We have access to ancestors, to eternity.
Breathe out.
Ask for forgiveness.
Let all hurts and failures go.
Let them go.


Thus ends Harjo's memoir of her early life, and her path to poetry. This epilogue seems to encapsulate her world view, the way she goes about life - with a deep connection to the deep genetics of her ancestors, the searing pain of her young life, and the quickening yearn to abdicate the latter and make room for the former. Her journey to poetry is the journey of all to hope.

Those coming to the book need to be patient with the narrative, as it is not always a Western, linear one. One thought connects to the past, and the past, and the past, before returning. It's a Native narrative form, and it creates that space necessary to put things into a broader and more deeply connected personal history.

Of finally allowing poetry into her life, she writes:

To imagine the spirit of poetry is much like imagining the shape and size of the knowing. It is a kind of resurrection light; it is the tall ancestor spirit who was been with me since the beginning, or a bear or hummingbird. It is a hundred horses running the land in a soft mist, or it is a woman undressing for her beloved in firelight. It is more than everything. 'You're coming with me, poor thing. You don't know how to listen. You don't know how to speak. You don't know how to sing. I will teach you.' I followed poetry.

5 bones!!!!!

Highly recommended. ( )
1 vote blackdogbooks | Jan 8, 2022 |
nonfiction/memoir - Muskogee-Creek poet/writer, artist, mother, survivor of domestic abuse, and woman with anxiety/panic attacks.
It is very much possible that other people experience a spiritual connection that is beyond my comprehension; I didn't get much out of her poems/dreams/stories but I will trust that there is significance there that is just over my head. Even so, I enjoyed her writing and thought this was worth a read. ( )
  reader1009 | Nov 8, 2021 |
I played with garter snakes, horned toads, frogs, June bugs, and other creatures. Some of my favorite playmates were roly-poly bugs. They busied about with several legs and didn't trip themselves up. They protected themselves when threatened by curling into a ball. As we played, I could see the light shining around their little armored bodies.
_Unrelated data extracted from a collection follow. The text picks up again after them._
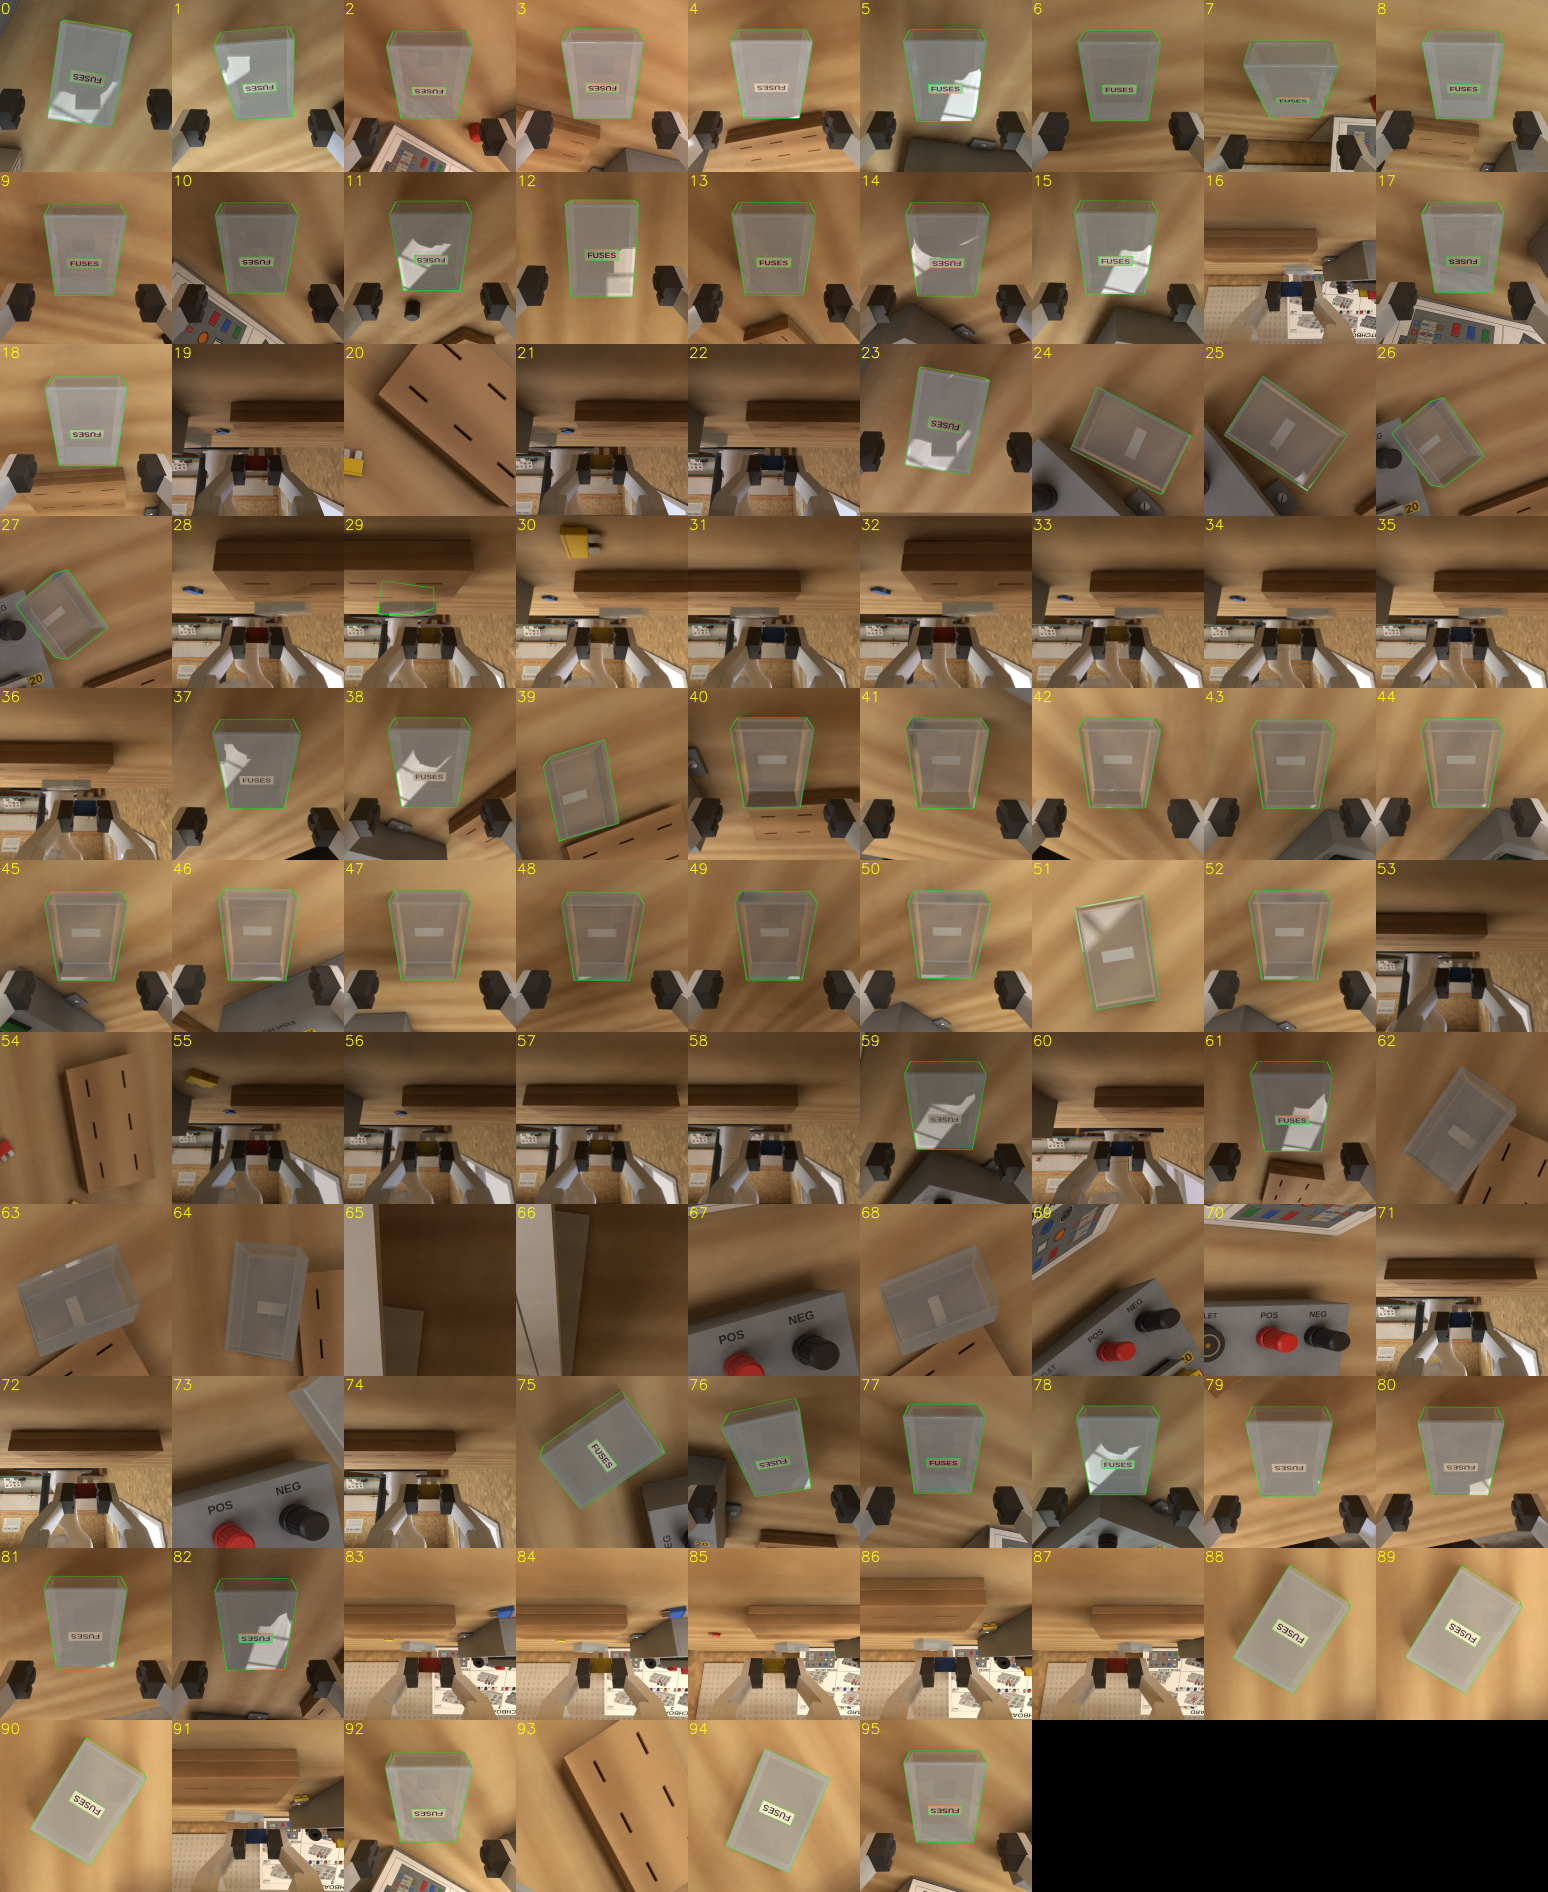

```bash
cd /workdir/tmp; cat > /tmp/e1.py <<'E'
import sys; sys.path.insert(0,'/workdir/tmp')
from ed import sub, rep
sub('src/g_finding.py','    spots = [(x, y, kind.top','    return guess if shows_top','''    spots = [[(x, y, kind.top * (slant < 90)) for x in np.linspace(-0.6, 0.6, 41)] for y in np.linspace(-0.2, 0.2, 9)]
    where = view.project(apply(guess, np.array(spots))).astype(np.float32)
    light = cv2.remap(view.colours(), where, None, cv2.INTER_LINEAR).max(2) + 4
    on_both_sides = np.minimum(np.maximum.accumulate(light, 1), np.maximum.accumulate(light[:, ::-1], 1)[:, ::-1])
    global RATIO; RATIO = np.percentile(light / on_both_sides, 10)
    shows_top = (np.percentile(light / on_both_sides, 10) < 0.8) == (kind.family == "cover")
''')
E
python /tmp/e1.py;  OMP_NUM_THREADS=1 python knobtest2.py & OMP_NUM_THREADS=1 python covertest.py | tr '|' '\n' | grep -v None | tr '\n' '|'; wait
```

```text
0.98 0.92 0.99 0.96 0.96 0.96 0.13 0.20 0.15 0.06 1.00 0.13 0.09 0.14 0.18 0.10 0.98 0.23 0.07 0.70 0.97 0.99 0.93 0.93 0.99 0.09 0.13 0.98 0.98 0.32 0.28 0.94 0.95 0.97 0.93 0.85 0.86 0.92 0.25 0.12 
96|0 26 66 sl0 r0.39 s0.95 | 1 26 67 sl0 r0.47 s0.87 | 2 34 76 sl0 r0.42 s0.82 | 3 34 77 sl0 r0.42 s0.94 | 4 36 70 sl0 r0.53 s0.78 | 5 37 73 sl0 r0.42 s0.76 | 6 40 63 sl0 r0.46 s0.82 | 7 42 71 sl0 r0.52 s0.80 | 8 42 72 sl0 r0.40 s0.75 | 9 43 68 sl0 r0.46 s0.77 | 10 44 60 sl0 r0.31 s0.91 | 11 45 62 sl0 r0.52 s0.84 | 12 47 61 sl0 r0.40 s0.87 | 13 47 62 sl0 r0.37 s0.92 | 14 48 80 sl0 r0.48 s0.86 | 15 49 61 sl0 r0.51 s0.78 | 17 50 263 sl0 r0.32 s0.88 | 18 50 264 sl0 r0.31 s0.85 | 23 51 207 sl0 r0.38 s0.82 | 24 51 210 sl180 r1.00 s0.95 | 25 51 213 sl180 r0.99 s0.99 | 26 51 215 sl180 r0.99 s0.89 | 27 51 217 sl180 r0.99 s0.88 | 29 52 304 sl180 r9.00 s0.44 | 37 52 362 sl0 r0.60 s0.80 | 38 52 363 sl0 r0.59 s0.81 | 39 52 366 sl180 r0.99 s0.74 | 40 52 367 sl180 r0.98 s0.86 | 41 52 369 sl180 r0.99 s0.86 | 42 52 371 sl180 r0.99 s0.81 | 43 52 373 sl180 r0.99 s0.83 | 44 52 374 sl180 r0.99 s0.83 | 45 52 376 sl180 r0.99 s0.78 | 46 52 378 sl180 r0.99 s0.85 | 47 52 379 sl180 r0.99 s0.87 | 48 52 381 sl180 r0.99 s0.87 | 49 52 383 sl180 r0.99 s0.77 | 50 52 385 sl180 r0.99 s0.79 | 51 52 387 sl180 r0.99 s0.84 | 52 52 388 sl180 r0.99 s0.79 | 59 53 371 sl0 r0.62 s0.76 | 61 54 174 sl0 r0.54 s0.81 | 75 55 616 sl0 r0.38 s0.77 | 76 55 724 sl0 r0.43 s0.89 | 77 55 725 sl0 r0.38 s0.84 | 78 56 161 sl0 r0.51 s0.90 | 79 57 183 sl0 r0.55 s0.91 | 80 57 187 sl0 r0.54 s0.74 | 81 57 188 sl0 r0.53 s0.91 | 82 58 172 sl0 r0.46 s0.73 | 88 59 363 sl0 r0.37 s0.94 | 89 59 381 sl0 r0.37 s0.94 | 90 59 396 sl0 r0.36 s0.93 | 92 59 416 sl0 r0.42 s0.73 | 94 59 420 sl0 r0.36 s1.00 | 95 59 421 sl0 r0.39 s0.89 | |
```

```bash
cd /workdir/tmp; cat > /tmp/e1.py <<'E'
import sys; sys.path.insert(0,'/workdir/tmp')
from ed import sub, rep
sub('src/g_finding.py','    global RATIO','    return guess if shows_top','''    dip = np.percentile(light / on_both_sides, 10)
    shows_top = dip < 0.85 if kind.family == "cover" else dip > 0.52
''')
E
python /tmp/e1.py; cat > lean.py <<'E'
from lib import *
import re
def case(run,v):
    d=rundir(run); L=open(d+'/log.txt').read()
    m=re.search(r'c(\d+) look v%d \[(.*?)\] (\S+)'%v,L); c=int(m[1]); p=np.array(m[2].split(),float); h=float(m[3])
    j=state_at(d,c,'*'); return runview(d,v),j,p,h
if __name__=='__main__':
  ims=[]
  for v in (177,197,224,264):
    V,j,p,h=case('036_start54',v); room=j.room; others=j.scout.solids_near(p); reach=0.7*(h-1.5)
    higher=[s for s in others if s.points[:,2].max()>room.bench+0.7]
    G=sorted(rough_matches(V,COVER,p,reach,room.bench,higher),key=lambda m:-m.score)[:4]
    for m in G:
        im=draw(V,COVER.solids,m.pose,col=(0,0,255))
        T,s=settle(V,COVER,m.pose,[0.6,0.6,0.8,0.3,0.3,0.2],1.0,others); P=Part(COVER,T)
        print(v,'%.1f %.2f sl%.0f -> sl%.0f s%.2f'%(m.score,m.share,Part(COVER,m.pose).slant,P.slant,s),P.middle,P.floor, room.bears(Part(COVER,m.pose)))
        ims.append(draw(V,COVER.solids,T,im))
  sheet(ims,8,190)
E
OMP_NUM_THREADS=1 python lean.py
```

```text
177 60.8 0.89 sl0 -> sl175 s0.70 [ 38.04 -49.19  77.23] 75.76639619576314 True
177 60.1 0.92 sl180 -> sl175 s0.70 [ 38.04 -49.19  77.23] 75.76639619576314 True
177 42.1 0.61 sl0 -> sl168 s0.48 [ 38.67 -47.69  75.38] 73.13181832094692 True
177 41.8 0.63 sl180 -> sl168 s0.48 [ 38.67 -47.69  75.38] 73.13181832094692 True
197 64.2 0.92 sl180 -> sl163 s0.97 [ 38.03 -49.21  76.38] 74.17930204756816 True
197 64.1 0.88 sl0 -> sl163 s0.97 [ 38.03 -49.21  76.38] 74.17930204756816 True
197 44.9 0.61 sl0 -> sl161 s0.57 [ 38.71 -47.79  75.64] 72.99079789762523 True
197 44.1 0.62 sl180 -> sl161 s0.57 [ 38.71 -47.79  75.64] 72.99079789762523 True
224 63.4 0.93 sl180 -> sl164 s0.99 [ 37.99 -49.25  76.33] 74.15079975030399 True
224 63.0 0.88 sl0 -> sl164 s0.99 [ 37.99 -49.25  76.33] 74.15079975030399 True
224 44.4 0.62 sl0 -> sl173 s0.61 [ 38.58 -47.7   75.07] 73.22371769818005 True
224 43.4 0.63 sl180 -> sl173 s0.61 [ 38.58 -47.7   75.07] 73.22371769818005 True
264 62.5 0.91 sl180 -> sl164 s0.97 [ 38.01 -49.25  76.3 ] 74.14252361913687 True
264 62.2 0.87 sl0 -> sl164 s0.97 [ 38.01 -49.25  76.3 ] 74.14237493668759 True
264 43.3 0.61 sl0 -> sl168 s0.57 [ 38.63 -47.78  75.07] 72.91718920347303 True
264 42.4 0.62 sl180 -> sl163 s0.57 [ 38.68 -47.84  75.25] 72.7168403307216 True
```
Roly-polys! This is like an automatic 5 star from me! OK, no, I will be good. 3.5 stars overall. I must say I really enjoyed this book, maybe more so because even though I know next to nothing of Native American culture, it is clear that this author and her folks are my people. From the children running through yards playing with reptiles and bugs to the struggles making ends meet and the bouts of too much alcohol and smoke and the housework that is never done and the poetry that might make it all better. My folks, to the core. (I say this with full awareness of one massive genocide standing between our peoples, which kills me because I am helpless as to what can bring any healing. It is clear to me that we are different, but as all differences do, this resolves down to our same. Because we have been the same kind of coward, and I aspire to be the same kind of brave.)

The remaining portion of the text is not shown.